The Science of Describing: Natural History in Renaissance Europe

  • Brian W. Ogilvie
University of Chicago Press: 2006. 385 pp. $45, £28.95 0226620875 | ISBN: 0-226-62087-5

In his beautifully crafted book The Science of Describing, Brian Ogilvie shows that history has much to teach us. His detailed examination of how the science of natural history developed in the two centuries before Linnaeus has lessons for all scientists, not just biologists.

Natural history is often thought to be an old-fashioned, out-of-date discipline, but go to any scientific meeting on genomics and you will hear talk after talk about what might be called the natural history of the genome. We are in a new era of discovery extraordinarily similar to that of the Renaissance natural historians. Ogilvie's book throws up parallels by exploring the development of natural history, focusing on botany in the sixteenth and seventeenth centuries, when plants were better studied than animals and information about them was a currency in the scholarly world.

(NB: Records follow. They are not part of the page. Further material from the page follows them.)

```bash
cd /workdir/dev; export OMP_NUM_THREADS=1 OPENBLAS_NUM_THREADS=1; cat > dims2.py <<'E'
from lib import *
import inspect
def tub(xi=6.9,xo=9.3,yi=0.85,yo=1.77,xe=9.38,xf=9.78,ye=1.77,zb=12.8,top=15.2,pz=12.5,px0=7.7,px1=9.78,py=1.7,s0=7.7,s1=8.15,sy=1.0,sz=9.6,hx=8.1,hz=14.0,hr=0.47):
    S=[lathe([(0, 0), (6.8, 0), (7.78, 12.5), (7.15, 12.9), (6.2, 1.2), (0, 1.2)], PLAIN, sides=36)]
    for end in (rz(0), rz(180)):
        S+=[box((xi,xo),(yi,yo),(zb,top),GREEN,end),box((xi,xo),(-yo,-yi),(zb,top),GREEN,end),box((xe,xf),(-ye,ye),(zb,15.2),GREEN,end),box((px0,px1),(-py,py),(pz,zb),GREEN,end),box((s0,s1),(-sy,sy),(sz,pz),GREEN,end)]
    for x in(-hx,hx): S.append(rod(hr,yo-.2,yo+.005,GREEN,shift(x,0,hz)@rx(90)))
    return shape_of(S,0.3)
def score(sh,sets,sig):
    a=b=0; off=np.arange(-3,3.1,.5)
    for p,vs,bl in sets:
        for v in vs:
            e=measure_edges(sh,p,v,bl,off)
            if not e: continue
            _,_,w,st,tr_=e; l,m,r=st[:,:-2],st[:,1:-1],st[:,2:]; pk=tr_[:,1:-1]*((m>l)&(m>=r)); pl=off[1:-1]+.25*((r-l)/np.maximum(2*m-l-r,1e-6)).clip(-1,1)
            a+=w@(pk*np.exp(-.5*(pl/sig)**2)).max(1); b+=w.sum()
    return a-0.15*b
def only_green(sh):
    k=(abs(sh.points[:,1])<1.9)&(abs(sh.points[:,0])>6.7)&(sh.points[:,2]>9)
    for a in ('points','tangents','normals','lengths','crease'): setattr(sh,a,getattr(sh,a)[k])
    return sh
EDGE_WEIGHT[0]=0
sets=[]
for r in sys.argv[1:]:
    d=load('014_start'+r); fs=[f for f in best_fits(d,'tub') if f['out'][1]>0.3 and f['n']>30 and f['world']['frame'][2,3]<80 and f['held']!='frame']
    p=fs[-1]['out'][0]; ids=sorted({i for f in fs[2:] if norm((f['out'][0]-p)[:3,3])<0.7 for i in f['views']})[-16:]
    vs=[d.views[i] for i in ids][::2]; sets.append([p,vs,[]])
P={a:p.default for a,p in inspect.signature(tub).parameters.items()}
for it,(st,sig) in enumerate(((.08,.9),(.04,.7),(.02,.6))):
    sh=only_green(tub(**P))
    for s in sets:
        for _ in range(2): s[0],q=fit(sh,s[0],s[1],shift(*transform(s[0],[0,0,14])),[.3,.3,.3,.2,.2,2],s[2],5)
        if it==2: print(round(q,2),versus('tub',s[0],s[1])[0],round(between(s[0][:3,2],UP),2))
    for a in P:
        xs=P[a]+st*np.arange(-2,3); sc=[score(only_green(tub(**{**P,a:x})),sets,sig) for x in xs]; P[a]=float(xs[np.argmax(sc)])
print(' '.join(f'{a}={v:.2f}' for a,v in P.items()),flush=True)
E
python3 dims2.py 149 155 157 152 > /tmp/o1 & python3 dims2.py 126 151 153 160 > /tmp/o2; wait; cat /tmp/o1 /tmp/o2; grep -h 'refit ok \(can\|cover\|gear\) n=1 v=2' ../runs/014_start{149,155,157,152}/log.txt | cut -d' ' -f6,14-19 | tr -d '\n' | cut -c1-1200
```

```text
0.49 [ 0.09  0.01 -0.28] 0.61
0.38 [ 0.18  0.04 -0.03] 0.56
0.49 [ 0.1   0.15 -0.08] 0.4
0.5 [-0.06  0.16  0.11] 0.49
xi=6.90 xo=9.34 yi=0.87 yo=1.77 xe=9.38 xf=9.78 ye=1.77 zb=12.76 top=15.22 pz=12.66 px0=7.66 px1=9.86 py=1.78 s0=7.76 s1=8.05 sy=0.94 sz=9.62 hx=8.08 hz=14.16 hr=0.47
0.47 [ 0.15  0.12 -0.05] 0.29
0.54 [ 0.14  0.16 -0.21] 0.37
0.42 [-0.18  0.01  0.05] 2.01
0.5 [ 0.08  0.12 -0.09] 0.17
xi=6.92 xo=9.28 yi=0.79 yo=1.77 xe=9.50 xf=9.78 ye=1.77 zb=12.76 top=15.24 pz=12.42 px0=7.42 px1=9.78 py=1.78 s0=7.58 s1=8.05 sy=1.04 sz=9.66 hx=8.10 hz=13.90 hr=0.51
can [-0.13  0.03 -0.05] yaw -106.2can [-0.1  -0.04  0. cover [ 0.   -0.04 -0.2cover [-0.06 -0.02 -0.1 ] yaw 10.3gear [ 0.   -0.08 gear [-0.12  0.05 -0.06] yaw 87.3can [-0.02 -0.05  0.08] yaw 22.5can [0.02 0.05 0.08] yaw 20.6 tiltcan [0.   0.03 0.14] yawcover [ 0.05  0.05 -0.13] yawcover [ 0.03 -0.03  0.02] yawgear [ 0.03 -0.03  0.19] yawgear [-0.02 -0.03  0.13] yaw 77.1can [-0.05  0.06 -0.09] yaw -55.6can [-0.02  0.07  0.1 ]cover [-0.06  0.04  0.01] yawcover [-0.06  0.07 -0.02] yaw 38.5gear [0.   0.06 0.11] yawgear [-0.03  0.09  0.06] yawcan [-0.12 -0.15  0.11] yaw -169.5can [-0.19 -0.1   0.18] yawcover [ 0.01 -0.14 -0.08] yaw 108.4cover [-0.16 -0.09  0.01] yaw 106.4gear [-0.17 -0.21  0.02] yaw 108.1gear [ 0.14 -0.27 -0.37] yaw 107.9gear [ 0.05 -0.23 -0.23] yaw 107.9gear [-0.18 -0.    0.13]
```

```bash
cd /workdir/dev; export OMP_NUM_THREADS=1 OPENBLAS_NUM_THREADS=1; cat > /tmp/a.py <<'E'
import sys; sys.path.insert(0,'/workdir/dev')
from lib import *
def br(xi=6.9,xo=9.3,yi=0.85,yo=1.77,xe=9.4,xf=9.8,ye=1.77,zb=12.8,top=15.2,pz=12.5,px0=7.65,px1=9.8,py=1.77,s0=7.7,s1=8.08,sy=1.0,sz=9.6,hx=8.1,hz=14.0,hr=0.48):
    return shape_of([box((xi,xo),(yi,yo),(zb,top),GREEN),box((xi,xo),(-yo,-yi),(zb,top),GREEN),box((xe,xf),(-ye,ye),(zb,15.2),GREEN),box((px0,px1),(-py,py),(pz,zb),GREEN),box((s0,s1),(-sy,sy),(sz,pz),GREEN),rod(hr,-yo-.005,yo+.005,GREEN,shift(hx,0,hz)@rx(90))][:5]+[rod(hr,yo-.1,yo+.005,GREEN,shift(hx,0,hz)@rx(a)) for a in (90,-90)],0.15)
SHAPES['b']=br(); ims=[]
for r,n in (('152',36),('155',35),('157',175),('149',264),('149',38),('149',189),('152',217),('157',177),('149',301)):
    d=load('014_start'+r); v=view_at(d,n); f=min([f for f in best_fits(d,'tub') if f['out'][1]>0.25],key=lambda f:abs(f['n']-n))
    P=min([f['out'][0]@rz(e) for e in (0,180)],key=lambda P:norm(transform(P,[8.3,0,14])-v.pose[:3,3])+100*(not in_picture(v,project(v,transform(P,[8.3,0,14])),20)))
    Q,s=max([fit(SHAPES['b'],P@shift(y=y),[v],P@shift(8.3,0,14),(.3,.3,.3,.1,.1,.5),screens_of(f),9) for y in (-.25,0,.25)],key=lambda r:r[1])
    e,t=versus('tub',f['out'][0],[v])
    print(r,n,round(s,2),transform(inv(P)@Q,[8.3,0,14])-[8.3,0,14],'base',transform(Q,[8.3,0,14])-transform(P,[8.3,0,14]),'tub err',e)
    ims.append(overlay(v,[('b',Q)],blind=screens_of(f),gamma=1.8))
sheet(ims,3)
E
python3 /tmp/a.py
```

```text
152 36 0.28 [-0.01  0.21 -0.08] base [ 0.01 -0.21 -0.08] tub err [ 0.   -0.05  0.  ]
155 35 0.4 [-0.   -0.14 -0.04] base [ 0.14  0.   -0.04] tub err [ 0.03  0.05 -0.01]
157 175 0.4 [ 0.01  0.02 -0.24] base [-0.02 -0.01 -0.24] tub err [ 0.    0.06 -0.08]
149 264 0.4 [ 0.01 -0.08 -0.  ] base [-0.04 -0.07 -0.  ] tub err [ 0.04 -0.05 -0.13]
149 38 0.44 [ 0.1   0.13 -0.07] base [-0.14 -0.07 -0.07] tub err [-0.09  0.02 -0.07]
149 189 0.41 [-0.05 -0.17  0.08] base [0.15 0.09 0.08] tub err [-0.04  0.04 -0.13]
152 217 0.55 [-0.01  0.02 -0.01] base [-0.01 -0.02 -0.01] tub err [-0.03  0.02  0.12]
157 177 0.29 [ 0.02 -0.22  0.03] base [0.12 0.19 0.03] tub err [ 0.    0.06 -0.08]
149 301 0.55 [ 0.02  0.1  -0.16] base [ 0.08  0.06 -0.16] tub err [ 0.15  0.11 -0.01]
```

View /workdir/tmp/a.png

Humanist tendencies to value empirical experience over theory were critical to the development of what Ogilvie calls the “science of describing” — the accurate description and documentation of what Renaissance scholars observed. Ogilvie argues against the idea that there was a seamless line leading from medieval botanical herbalism to today's natural history, as many of us were taught. Instead, he makes the case that the Renaissance studiosi (mostly botanists) rejected the teaching of the ancients and the necessity of utility as a primary concern in their work. They were more concerned with documenting what they saw, and, importantly, with assessing the evidence, figuring out whether the descriptions they were given were accurate or not.

As European exploration of the world gathered pace, the number of new plants and animals to be described exploded. This expansion of experience coupled with the weighting of objects over texts meant that these men (and they were all men) were dealing with a fact-rich universe — just as we are today. Travellers' tales — second-hand descriptions of animals such as walruses and reindeer, or plants such as cloves or bananas — presented a problem. Who to believe, other than one's own eyes? What 'knowledge' was reliable?

Because these men were trying to document what Douglas Adams called “Life, the Universe and Everything”, nothing could be left out. To cope with this, the Renaissance studiosi developed a technique that we still use (and perhaps misuse) today: citation. Sources were carefully compared, dependent sources were acknowledged, and all were part of the description itself. This way, everyone knew where the information had come from, and could weigh and assess it themselves. But it was not enough just to trust authority blindly. Independent corroboration — a cornerstone of the modern scientific method — was also the central tenet of Renaissance natural history.

We already know that the methods we use today were invented by our antecedents, so what does this book have to tell today's scientists, working in the molecular and electronic age? Maybe not a lot in terms of the detail, unless you are fascinated by what other people did, as I am. But if you allow your mind to freewheel while reading the book, many resonances will begin to emerge. Issues we are coping with today were also issues in the Renaissance, such as standardization, coping with a superfluity of data and the limits of technology. Standardization allows collaboration: the Renaissance natural historians had a 'Republic of Letters'; we have multidisciplinary, multinational teams. Technology in the Renaissance was in part limited by human memory; today we have machines and computers that can do basically anything.

This book is not only about the development of a discipline in an exciting time, but about how science is done. The trajectory of science is never-ending, but what fascinates me is that so much that our predecessors did has come around again, albeit in a different guise. Yet the solutions to these problems are as varied as the communities in which we work. We are all limited in our own ways. Ogilvie uses the example of the sundew to illustrate how Renaissance botanists were blind to certain things — they never seem to have noticed the plant's ability to trap insects. We can laugh at this oversight now, but what are we missing about the behaviour of subatomic particles or transposable elements?

As a natural historian, I enjoyed Ogilvie's history of my discipline. After reading the book, however, I feel he has done more than just write about the Renaissance science of describing; he has written the story of how science constantly reinvents itself, seen through the lens of the pre-Linnaeans. I recommend this book to everyone: not only will you laugh at the descriptions of the walrus and the banana, but it will make you think in a different way about how and why you do what you do.